Skip Navigation LinksSkip Navigation Links
Centers for Disease Control and Prevention

CDC Home Search Health Topics A-Z
MMWR

Epidemiologic Notes and Reports Human Rabies -- Miami, 1994

A high proportion of recent human rabies cases diagnosed in the United States have been acquired outside the country and have lacked a history of animal bite exposure. On June 21, 1994, a 40-year-old man died in a hospital in Miami following a subacute and progressive neurologic syndrome; rabies had not been clinically suspected but was diagnosed postmortem on July 13. This report summarizes the case investigation, which indicated that the case was acquired outside the United States.

During 1979-1993, the man frequently visited Haiti. After temporarily residing in Haiti during most of 1993, the man returned to Miami in December. During February 1994, he sought medical care for severe neck pain and headache; he was treated as an outpatient and returned to Haiti in March. On April 19, after returning to the United States, he presented to a hospital in Miami with acute renal failure attributed to mild mesangial proliferative glomerular nephritis and was hospitalized. He recovered following hemodialysis and was discharged on April 29.

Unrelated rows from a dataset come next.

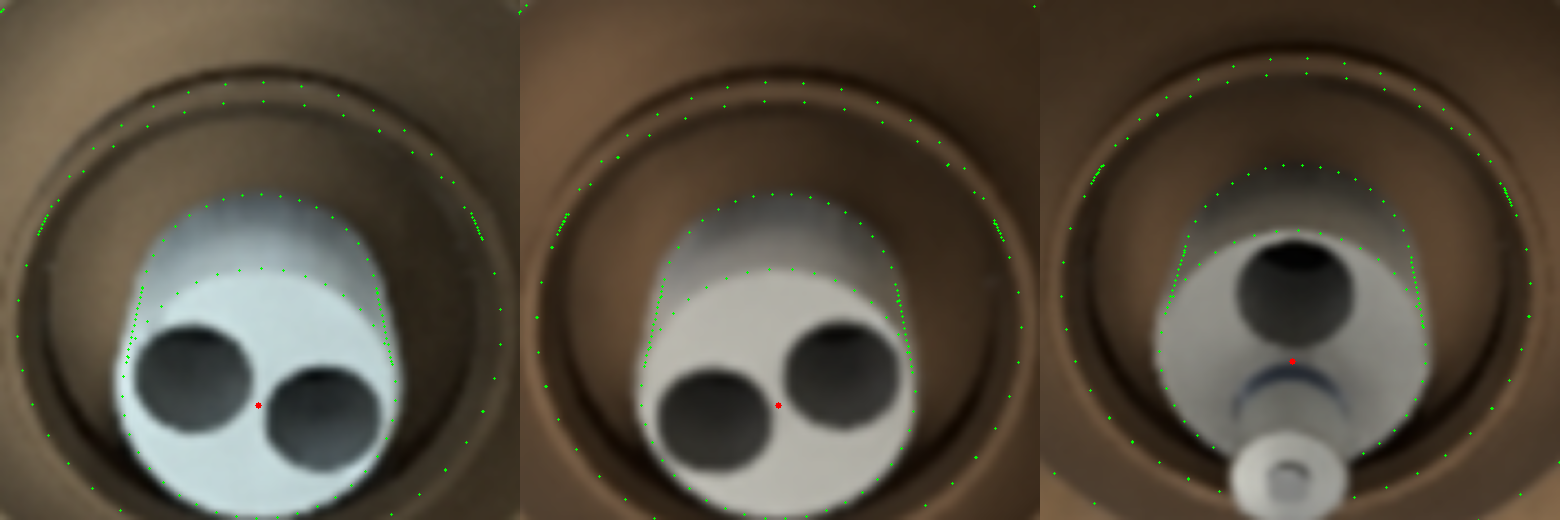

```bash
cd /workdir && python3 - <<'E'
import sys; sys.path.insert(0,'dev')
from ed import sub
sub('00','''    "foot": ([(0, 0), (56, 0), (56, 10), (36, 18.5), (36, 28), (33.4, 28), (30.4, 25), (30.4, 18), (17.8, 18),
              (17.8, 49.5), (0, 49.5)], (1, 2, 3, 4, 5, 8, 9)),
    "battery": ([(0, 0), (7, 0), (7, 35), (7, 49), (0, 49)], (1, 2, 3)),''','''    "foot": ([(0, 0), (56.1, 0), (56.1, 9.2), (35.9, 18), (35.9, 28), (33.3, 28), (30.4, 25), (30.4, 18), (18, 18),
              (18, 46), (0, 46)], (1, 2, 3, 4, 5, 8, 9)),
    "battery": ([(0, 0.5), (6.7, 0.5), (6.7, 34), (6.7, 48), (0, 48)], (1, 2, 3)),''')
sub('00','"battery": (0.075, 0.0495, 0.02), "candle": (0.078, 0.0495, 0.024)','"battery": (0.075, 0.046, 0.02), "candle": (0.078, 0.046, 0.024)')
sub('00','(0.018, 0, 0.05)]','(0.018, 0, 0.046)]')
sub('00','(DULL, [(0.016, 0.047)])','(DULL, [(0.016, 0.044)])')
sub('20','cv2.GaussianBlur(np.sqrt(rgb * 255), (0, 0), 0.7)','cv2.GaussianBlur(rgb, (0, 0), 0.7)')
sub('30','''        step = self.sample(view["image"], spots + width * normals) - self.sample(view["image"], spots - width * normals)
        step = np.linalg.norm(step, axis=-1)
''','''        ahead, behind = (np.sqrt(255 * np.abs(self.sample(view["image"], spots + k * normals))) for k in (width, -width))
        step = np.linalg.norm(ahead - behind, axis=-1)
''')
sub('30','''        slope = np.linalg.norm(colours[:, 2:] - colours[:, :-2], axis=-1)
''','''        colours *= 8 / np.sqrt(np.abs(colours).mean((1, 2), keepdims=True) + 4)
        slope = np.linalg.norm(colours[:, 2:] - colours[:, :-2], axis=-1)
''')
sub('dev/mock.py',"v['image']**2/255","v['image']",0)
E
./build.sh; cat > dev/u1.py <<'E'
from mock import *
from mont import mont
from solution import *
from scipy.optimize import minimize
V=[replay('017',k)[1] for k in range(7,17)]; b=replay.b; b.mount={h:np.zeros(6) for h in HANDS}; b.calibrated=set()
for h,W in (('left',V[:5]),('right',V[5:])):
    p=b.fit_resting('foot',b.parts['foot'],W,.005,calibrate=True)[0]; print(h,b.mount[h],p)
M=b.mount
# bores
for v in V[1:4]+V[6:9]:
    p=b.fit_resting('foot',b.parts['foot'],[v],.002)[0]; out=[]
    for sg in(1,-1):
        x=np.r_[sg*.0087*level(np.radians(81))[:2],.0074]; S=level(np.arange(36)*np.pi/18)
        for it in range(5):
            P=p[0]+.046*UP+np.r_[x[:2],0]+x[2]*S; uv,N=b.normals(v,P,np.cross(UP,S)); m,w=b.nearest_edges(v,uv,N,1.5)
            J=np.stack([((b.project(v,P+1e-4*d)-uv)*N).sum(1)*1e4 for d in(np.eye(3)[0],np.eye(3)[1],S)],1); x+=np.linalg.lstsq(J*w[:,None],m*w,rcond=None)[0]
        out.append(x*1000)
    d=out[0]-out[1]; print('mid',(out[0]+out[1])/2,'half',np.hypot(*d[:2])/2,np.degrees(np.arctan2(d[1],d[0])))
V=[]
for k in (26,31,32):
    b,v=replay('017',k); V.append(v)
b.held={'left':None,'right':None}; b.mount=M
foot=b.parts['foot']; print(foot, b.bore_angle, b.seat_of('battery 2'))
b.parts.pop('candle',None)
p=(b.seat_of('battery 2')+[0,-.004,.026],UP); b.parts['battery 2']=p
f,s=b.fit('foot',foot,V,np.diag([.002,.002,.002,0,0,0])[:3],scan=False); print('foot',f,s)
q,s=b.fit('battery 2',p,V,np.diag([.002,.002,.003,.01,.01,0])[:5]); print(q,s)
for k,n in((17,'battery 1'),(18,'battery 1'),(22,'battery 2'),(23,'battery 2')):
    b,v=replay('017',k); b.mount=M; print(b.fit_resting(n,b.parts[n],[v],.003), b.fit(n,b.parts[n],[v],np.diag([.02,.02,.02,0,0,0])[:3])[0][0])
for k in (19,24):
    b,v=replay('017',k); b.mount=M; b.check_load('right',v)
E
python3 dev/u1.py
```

During May 1994, he made four visits to the hospital's outpatient clinic for different problems, including frontal headache, acute anxiety, epigastric pain, and chest and back pain. During each visit, he also complained of pain in the neck, extremities, or back. Negative diagnostic studies during these visits included an electroencephalogram, electrocardiogram (ECG), and magnetic resonance imaging (MRI).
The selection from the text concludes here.